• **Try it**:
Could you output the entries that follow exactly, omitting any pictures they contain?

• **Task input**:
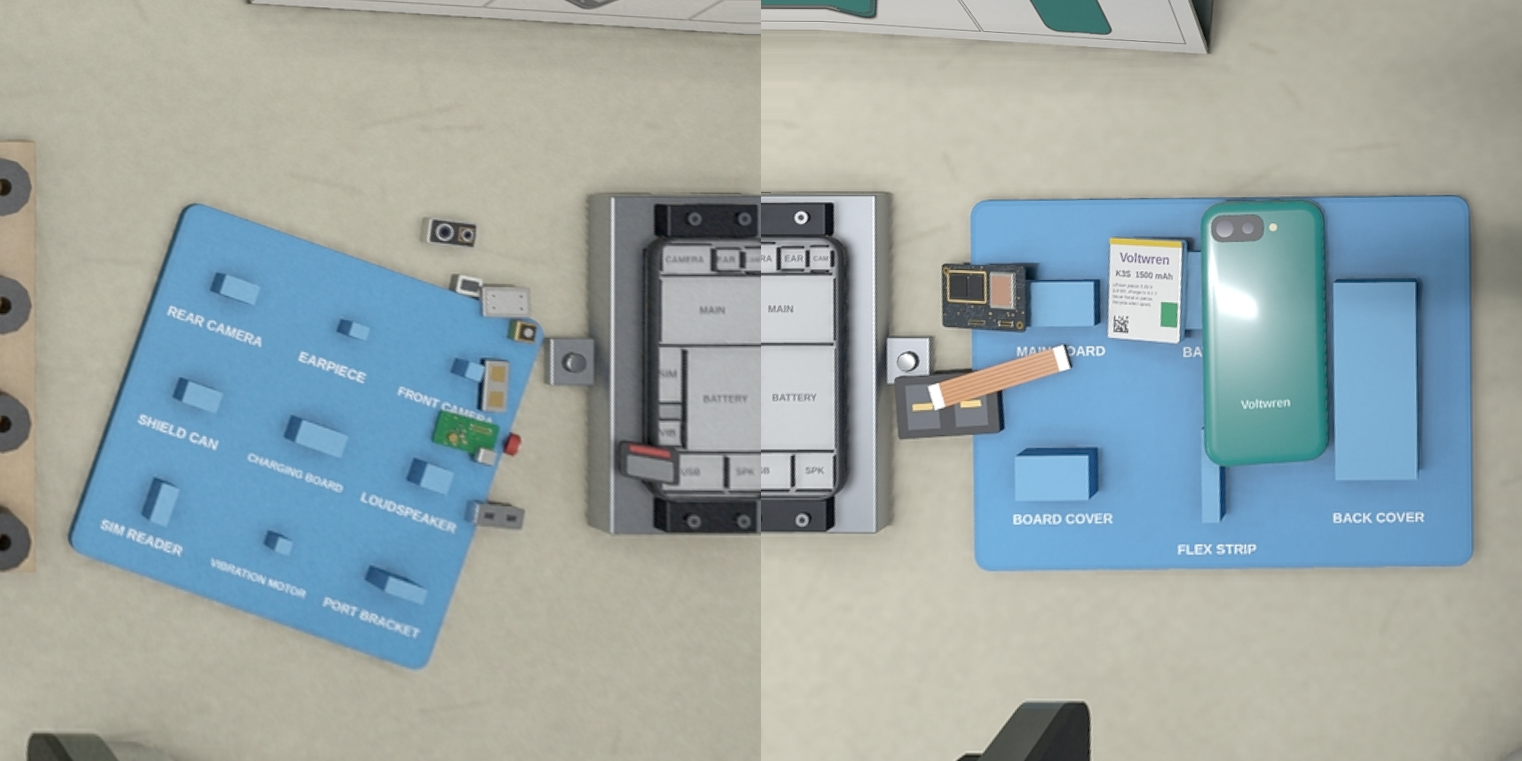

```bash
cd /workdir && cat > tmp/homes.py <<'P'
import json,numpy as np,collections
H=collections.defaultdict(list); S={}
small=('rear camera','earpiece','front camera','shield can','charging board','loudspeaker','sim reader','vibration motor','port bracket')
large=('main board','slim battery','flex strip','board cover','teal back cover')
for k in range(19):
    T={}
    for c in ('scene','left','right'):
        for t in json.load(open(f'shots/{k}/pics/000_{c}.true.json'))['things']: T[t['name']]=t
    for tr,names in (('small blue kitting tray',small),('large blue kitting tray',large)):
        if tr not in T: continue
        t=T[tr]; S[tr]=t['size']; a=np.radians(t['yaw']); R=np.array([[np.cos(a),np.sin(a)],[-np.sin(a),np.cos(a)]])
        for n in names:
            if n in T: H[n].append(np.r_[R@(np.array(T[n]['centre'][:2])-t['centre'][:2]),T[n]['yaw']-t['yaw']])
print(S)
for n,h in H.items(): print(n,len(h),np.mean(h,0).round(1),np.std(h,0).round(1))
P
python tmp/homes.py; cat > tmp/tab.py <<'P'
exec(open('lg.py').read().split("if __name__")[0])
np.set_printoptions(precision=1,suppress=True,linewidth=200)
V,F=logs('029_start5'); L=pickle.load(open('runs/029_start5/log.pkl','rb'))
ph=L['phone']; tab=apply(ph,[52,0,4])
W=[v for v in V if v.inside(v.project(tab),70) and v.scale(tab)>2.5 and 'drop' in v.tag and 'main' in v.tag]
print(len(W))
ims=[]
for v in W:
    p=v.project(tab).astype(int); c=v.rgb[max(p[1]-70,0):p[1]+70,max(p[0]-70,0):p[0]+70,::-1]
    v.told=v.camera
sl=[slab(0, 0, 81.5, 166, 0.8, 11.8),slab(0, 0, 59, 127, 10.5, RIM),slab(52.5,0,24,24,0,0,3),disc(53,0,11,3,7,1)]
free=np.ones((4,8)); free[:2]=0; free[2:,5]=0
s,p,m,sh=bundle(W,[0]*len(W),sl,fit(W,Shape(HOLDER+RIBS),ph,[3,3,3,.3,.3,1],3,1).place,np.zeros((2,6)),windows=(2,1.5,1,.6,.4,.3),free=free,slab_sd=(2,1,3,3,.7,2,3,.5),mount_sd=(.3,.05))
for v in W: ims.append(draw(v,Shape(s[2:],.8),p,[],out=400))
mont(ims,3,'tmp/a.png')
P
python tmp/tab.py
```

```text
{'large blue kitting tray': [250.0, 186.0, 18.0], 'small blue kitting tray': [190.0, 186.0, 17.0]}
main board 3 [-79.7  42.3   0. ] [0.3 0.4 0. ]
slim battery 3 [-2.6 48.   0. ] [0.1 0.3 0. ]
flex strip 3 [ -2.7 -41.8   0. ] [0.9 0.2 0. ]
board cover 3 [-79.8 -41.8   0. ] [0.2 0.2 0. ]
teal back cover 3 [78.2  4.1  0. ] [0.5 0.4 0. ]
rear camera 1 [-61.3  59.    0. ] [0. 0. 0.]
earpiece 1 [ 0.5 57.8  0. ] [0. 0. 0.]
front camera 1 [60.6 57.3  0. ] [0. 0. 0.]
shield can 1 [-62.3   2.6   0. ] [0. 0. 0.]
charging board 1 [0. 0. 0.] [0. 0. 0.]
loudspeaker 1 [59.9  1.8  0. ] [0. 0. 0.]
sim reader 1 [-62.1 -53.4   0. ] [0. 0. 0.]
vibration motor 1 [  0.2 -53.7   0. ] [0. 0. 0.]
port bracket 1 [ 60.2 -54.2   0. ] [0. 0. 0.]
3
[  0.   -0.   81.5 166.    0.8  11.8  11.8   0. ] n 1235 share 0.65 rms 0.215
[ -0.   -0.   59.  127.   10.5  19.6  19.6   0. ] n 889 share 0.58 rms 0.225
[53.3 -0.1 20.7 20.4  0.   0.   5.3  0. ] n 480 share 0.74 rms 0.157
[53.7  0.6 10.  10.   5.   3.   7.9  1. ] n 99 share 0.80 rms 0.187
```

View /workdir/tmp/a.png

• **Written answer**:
```bash
cd /workdir && cat > tmp/homes.py <<'P'
import json,numpy as np,collections
H=collections.defaultdict(list); S={}
small=('rear camera','earpiece','front camera','shield can','charging board','loudspeaker','sim reader','vibration motor','port bracket')
large=('main board','slim battery','flex strip','board cover','teal back cover')
for k in range(19):
    T={}
    for c in ('scene','left','right'):
        for t in json.load(open(f'shots/{k}/pics/000_{c}.true.json'))['things']: T[t['name']]=t
    for tr,names in (('small blue kitting tray',small),('large blue kitting tray',large)):
        if tr not in T: continue
        t=T[tr]; S[tr]=t['size']; a=np.radians(t['yaw']); R=np.array([[np.cos(a),np.sin(a)],[-np.sin(a),np.cos(a)]])
        for n in names:
            if n in T: H[n].append(np.r_[R@(np.array(T[n]['centre'][:2])-t['centre'][:2]),T[n]['yaw']-t['yaw']])
print(S)
for n,h in H.items(): print(n,len(h),np.mean(h,0).round(1),np.std(h,0).round(1))
P
python tmp/homes.py; cat > tmp/tab.py <<'P'
exec(open('lg.py').read().split("if __name__")[0])
np.set_printoptions(precision=1,suppress=True,linewidth=200)
V,F=logs('029_start5'); L=pickle.load(open('runs/029_start5/log.pkl','rb'))
ph=L['phone']; tab=apply(ph,[52,0,4])
W=[v for v in V if v.inside(v.project(tab),70) and v.scale(tab)>2.5 and 'drop' in v.tag and 'main' in v.tag]
print(len(W))
ims=[]
for v in W:
    p=v.project(tab).astype(int); c=v.rgb[max(p[1]-70,0):p[1]+70,max(p[0]-70,0):p[0]+70,::-1]
    v.told=v.camera
sl=[slab(0, 0, 81.5, 166, 0.8, 11.8),slab(0, 0, 59, 127, 10.5, RIM),slab(52.5,0,24,24,0,0,3),disc(53,0,11,3,7,1)]
free=np.ones((4,8)); free[:2]=0; free[2:,5]=0
s,p,m,sh=bundle(W,[0]*len(W),sl,fit(W,Shape(HOLDER+RIBS),ph,[3,3,3,.3,.3,1],3,1).place,np.zeros((2,6)),windows=(2,1.5,1,.6,.4,.3),free=free,slab_sd=(2,1,3,3,.7,2,3,.5),mount_sd=(.3,.05))
for v in W: ims.append(draw(v,Shape(s[2:],.8),p,[],out=400))
mont(ims,3,'tmp/a.png')
P
python tmp/tab.py
```

```text
{'large blue kitting tray': [250.0, 186.0, 18.0], 'small blue kitting tray': [190.0, 186.0, 17.0]}
main board 3 [-79.7  42.3   0. ] [0.3 0.4 0. ]
slim battery 3 [-2.6 48.   0. ] [0.1 0.3 0. ]
flex strip 3 [ -2.7 -41.8   0. ] [0.9 0.2 0. ]
board cover 3 [-79.8 -41.8   0. ] [0.2 0.2 0. ]
teal back cover 3 [78.2  4.1  0. ] [0.5 0.4 0. ]
rear camera 1 [-61.3  59.    0. ] [0. 0. 0.]
earpiece 1 [ 0.5 57.8  0. ] [0. 0. 0.]
front camera 1 [60.6 57.3  0. ] [0. 0. 0.]
shield can 1 [-62.3   2.6   0. ] [0. 0. 0.]
charging board 1 [0. 0. 0.] [0. 0. 0.]
loudspeaker 1 [59.9  1.8  0. ] [0. 0. 0.]
sim reader 1 [-62.1 -53.4   0. ] [0. 0. 0.]
vibration motor 1 [  0.2 -53.7   0. ] [0. 0. 0.]
port bracket 1 [ 60.2 -54.2   0. ] [0. 0. 0.]
3
[  0.   -0.   81.5 166.    0.8  11.8  11.8   0. ] n 1235 share 0.65 rms 0.215
[ -0.   -0.   59.  127.   10.5  19.6  19.6   0. ] n 889 share 0.58 rms 0.225
[53.3 -0.1 20.7 20.4  0.   0.   5.3  0. ] n 480 share 0.74 rms 0.157
[53.7  0.6 10.  10.   5.   3.   7.9  1. ] n 99 share 0.80 rms 0.187
```

View /workdir/tmp/a.png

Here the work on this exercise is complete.